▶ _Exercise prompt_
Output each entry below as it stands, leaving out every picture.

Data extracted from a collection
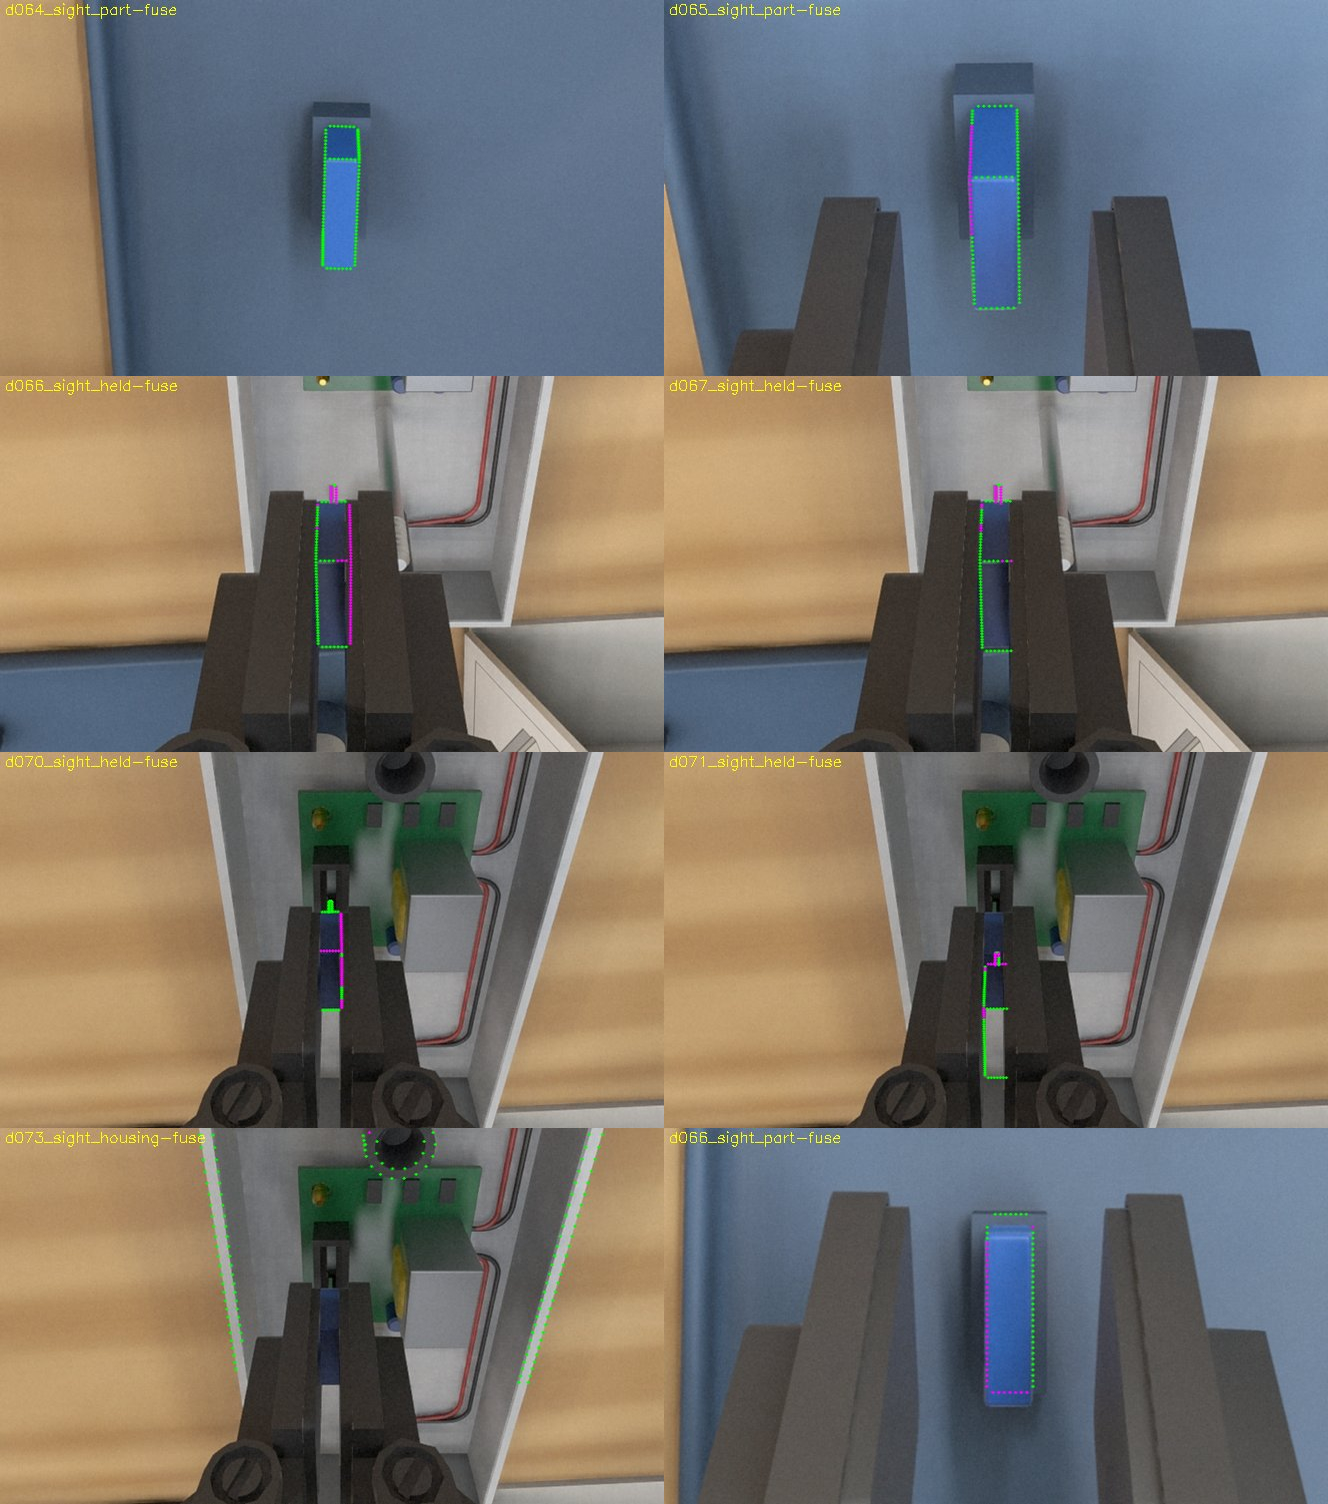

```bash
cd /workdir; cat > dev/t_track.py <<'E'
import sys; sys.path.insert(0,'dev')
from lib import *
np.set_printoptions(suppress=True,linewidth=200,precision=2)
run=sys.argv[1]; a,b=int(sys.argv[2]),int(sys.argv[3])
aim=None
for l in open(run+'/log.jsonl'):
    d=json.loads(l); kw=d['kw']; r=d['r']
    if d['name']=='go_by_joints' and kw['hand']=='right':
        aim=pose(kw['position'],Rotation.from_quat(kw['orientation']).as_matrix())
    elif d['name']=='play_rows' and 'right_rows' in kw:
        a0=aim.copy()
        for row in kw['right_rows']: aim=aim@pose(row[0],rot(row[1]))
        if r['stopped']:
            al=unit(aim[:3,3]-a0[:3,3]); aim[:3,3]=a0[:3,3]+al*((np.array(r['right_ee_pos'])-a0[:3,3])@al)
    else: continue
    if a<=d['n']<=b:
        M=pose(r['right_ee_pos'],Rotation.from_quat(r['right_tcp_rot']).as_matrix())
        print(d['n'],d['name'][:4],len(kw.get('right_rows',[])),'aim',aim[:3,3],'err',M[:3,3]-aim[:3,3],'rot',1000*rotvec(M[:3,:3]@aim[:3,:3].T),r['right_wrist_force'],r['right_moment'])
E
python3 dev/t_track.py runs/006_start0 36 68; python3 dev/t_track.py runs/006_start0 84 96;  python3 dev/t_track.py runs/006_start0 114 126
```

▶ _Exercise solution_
```bash
cd /workdir; cat > dev/t_track.py <<'E'
import sys; sys.path.insert(0,'dev')
from lib import *
np.set_printoptions(suppress=True,linewidth=200,precision=2)
run=sys.argv[1]; a,b=int(sys.argv[2]),int(sys.argv[3])
aim=None
for l in open(run+'/log.jsonl'):
    d=json.loads(l); kw=d['kw']; r=d['r']
    if d['name']=='go_by_joints' and kw['hand']=='right':
        aim=pose(kw['position'],Rotation.from_quat(kw['orientation']).as_matrix())
    elif d['name']=='play_rows' and 'right_rows' in kw:
        a0=aim.copy()
        for row in kw['right_rows']: aim=aim@pose(row[0],rot(row[1]))
        if r['stopped']:
            al=unit(aim[:3,3]-a0[:3,3]); aim[:3,3]=a0[:3,3]+al*((np.array(r['right_ee_pos'])-a0[:3,3])@al)
    else: continue
    if a<=d['n']<=b:
        M=pose(r['right_ee_pos'],Rotation.from_quat(r['right_tcp_rot']).as_matrix())
        print(d['n'],d['name'][:4],len(kw.get('right_rows',[])),'aim',aim[:3,3],'err',M[:3,3]-aim[:3,3],'rot',1000*rotvec(M[:3,:3]@aim[:3,:3].T),r['right_wrist_force'],r['right_moment'])
E
python3 dev/t_track.py runs/006_start0 36 68; python3 dev/t_track.py runs/006_start0 84 96;  python3 dev/t_track.py runs/006_start0 114 126
```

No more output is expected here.